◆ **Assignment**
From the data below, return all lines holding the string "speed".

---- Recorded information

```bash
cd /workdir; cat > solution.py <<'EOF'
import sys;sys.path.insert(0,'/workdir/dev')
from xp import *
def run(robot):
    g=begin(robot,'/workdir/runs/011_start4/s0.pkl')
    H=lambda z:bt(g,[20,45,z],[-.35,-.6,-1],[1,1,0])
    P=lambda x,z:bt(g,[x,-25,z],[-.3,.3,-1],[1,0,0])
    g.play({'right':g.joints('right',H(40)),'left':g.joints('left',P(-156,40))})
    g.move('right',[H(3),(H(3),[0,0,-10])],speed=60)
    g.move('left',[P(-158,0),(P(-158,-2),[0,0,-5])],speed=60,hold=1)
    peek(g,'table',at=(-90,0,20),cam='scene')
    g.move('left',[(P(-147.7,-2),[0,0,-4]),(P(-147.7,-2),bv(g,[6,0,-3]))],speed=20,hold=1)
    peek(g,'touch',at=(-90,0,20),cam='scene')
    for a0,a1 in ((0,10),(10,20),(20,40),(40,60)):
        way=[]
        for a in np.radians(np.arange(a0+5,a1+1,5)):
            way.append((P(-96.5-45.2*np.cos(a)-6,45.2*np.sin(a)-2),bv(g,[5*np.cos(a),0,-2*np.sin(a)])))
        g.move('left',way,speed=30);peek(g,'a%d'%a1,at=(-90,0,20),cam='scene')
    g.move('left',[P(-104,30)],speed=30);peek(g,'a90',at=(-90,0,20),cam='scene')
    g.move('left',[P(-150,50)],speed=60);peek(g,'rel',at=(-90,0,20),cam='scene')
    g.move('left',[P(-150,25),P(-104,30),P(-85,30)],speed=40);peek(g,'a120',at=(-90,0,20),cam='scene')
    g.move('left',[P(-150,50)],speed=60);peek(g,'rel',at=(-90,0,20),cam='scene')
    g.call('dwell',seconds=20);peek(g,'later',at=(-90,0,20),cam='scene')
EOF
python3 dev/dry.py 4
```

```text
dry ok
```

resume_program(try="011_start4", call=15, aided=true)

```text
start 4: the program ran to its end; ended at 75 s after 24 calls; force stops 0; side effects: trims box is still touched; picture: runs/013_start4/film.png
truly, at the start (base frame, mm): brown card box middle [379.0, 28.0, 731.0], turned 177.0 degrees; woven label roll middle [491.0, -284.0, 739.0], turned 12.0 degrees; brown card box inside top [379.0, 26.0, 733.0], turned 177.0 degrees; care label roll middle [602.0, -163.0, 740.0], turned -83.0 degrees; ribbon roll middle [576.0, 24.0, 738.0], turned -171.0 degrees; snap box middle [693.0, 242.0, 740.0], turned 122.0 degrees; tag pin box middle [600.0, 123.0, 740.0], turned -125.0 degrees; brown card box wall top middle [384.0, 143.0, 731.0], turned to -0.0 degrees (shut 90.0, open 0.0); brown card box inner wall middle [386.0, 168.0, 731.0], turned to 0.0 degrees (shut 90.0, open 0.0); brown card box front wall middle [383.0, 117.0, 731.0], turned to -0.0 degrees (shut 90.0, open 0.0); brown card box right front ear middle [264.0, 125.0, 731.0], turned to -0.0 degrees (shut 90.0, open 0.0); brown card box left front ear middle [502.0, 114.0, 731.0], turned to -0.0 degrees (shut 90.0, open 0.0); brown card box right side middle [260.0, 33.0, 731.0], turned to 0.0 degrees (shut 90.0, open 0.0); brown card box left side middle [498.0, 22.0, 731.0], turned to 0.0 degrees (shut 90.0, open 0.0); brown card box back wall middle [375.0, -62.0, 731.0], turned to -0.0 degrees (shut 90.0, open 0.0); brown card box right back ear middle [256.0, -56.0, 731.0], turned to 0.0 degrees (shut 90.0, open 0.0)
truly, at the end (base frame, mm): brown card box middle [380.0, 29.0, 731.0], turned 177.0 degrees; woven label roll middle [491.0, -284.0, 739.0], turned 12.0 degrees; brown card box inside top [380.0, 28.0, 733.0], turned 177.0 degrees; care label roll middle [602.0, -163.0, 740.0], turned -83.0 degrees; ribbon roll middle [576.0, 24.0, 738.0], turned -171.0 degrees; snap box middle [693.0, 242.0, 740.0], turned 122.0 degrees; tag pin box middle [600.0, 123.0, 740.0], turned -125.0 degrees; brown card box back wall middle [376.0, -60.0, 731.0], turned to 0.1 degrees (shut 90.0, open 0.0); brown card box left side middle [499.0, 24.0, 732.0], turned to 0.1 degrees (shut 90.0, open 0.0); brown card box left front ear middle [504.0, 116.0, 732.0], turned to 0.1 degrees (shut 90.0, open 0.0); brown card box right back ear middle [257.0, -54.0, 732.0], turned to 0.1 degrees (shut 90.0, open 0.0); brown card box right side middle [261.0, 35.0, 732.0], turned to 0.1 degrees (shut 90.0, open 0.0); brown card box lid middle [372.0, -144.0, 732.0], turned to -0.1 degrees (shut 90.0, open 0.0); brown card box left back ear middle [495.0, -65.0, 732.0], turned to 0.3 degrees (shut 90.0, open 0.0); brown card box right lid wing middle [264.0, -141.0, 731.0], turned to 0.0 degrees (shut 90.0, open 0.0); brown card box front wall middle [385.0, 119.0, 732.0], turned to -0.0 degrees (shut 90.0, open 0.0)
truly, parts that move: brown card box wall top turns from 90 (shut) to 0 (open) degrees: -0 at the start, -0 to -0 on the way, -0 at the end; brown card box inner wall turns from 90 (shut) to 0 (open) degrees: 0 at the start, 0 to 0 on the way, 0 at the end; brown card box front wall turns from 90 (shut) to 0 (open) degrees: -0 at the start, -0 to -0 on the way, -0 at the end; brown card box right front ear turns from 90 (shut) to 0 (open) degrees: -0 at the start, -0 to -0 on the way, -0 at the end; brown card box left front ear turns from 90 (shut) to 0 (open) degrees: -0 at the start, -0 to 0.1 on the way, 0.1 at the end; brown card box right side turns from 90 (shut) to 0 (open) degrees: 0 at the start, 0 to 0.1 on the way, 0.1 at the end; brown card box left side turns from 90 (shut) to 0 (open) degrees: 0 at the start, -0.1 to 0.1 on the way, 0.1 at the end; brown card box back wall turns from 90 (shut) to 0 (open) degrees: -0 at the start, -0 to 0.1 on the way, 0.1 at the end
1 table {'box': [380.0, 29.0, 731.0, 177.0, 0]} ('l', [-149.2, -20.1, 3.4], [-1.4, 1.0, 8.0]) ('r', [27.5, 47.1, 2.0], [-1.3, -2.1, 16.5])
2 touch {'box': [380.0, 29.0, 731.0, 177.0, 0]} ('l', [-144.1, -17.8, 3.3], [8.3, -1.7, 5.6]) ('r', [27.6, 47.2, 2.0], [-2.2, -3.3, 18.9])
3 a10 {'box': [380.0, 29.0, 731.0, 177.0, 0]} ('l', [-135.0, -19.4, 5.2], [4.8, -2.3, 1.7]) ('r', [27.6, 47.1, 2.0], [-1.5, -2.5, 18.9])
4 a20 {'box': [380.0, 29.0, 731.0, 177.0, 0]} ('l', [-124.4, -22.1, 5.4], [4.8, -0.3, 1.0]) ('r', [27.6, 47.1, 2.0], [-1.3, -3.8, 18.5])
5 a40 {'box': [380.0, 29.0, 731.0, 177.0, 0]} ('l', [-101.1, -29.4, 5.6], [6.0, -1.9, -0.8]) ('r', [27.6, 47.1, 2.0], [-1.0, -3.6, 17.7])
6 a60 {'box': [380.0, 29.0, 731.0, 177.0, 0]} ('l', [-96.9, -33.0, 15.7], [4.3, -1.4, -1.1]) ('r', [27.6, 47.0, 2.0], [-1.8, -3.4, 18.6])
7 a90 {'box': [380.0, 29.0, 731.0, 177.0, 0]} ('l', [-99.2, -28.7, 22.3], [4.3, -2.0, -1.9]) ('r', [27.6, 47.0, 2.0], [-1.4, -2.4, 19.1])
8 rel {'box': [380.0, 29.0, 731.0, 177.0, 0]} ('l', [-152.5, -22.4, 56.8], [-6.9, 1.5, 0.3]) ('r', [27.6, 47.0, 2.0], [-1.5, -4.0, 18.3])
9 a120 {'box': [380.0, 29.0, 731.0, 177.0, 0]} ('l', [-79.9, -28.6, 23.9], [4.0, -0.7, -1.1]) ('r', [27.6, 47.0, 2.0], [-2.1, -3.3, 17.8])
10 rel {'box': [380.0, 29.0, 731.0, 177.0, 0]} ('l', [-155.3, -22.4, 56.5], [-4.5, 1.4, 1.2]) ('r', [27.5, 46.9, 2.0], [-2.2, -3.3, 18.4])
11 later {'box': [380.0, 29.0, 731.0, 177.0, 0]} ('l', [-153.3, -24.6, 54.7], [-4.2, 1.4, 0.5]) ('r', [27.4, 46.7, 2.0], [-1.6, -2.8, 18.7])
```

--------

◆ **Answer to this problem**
    g.move('right',[H(3),(H(3),[0,0,-10])],speed=60)
    g.move('left',[P(-158,0),(P(-158,-2),[0,0,-5])],speed=60,hold=1)
    g.move('left',[(P(-147.7,-2),[0,0,-4]),(P(-147.7,-2),bv(g,[6,0,-3]))],speed=20,hold=1)
        g.move('left',way,speed=30);peek(g,'a%d'%a1,at=(-90,0,20),cam='scene')
    g.move('left',[P(-104,30)],speed=30);peek(g,'a90',at=(-90,0,20),cam='scene')
    g.move('left',[P(-150,50)],speed=60);peek(g,'rel',at=(-90,0,20),cam='scene')
    g.move('left',[P(-150,25),P(-104,30),P(-85,30)],speed=40);peek(g,'a120',at=(-90,0,20),cam='scene')
    g.move('left',[P(-150,50)],speed=60);peek(g,'rel',at=(-90,0,20),cam='scene')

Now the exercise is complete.